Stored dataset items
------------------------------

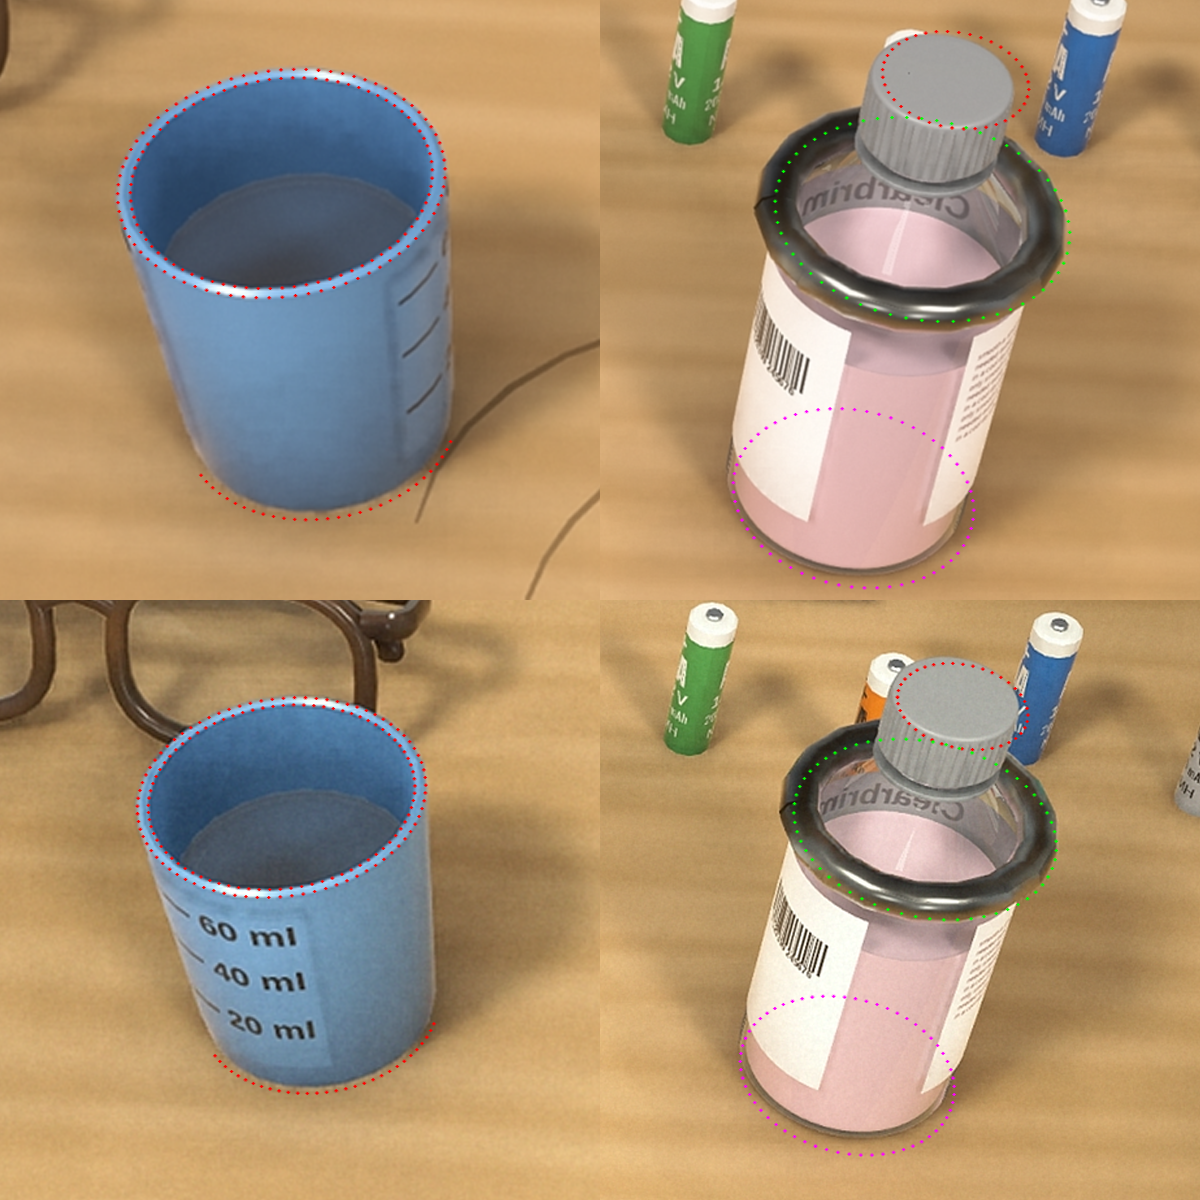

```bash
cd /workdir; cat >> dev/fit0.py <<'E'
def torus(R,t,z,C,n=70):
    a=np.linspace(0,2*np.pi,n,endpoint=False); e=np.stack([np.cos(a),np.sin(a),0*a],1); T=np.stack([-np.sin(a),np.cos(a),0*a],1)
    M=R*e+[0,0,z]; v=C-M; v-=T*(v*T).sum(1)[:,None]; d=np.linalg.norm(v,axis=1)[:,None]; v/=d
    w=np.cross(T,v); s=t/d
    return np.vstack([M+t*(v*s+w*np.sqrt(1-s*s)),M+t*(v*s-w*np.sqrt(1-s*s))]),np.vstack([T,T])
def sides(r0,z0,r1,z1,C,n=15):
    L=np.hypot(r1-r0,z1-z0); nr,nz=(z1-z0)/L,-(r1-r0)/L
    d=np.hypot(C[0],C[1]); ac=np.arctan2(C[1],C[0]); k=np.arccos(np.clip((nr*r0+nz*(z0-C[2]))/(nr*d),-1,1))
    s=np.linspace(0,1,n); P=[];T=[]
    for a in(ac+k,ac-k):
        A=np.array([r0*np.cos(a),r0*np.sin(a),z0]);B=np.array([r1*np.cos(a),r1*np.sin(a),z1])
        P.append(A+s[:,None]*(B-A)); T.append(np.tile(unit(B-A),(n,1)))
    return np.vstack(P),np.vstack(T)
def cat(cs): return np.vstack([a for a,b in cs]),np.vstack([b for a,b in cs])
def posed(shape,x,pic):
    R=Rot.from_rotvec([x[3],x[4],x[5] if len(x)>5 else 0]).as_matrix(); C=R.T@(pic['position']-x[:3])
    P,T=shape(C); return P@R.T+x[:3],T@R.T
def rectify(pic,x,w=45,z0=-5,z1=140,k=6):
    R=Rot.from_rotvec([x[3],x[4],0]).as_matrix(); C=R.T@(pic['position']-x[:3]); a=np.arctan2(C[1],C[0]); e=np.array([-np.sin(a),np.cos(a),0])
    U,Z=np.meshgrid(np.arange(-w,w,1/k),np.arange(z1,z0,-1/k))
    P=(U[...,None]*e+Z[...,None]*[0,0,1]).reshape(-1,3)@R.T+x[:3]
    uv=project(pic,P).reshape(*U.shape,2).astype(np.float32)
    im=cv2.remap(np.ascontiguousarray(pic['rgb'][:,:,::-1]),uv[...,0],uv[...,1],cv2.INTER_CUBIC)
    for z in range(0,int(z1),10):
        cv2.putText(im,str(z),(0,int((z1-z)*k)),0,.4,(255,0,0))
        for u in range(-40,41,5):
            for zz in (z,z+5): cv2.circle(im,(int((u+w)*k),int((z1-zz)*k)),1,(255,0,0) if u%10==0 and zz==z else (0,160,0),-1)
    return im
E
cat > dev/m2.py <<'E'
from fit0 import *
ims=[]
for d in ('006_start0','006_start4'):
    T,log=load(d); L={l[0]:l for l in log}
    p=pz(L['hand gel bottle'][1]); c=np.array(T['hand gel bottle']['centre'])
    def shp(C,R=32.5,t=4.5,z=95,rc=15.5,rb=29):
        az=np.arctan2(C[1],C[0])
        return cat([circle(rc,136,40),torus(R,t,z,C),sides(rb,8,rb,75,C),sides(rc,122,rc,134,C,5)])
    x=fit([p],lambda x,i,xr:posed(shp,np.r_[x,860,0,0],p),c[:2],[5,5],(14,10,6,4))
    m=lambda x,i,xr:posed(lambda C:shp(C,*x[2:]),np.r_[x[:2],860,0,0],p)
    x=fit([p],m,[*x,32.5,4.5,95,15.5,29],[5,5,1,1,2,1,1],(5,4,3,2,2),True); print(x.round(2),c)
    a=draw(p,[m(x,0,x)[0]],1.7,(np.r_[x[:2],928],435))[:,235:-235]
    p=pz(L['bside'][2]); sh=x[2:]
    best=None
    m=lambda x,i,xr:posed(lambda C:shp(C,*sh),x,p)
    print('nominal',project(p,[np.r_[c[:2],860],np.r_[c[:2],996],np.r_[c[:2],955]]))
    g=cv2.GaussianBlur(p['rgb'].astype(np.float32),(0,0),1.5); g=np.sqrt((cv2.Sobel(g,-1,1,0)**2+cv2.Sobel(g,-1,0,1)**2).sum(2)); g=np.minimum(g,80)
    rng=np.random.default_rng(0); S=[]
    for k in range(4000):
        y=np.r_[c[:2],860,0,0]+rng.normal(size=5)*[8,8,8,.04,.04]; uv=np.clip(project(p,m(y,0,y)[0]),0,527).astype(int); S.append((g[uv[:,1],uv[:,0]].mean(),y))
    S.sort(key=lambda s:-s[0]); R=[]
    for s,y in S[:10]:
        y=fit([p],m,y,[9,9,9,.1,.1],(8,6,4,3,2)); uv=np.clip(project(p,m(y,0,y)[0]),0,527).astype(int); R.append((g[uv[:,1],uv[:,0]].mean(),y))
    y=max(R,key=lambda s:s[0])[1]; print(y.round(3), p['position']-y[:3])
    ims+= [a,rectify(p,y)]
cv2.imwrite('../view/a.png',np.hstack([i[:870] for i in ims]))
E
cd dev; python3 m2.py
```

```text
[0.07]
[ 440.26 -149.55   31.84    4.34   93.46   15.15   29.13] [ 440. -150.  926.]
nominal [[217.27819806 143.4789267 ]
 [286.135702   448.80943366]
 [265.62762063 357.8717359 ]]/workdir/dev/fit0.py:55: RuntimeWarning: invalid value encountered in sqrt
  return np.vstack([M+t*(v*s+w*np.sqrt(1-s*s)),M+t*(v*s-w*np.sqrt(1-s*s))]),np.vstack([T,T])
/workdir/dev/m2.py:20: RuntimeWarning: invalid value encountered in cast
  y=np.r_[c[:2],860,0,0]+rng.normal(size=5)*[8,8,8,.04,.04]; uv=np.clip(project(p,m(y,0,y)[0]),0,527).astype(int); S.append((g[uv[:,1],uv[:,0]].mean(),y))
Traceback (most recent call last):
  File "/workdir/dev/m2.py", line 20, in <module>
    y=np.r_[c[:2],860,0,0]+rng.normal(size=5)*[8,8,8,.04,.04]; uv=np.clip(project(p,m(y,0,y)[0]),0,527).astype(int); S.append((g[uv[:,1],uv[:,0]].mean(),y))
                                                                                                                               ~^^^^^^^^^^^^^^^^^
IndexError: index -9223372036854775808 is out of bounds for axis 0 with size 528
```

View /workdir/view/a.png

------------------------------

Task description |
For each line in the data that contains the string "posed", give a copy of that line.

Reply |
def posed(shape,x,pic):
    x=fit([p],lambda x,i,xr:posed(shp,np.r_[x,860,0,0],p),c[:2],[5,5],(14,10,6,4))
    m=lambda x,i,xr:posed(lambda C:shp(C,*x[2:]),np.r_[x[:2],860,0,0],p)
    m=lambda x,i,xr:posed(lambda C:shp(C,*sh),x,p)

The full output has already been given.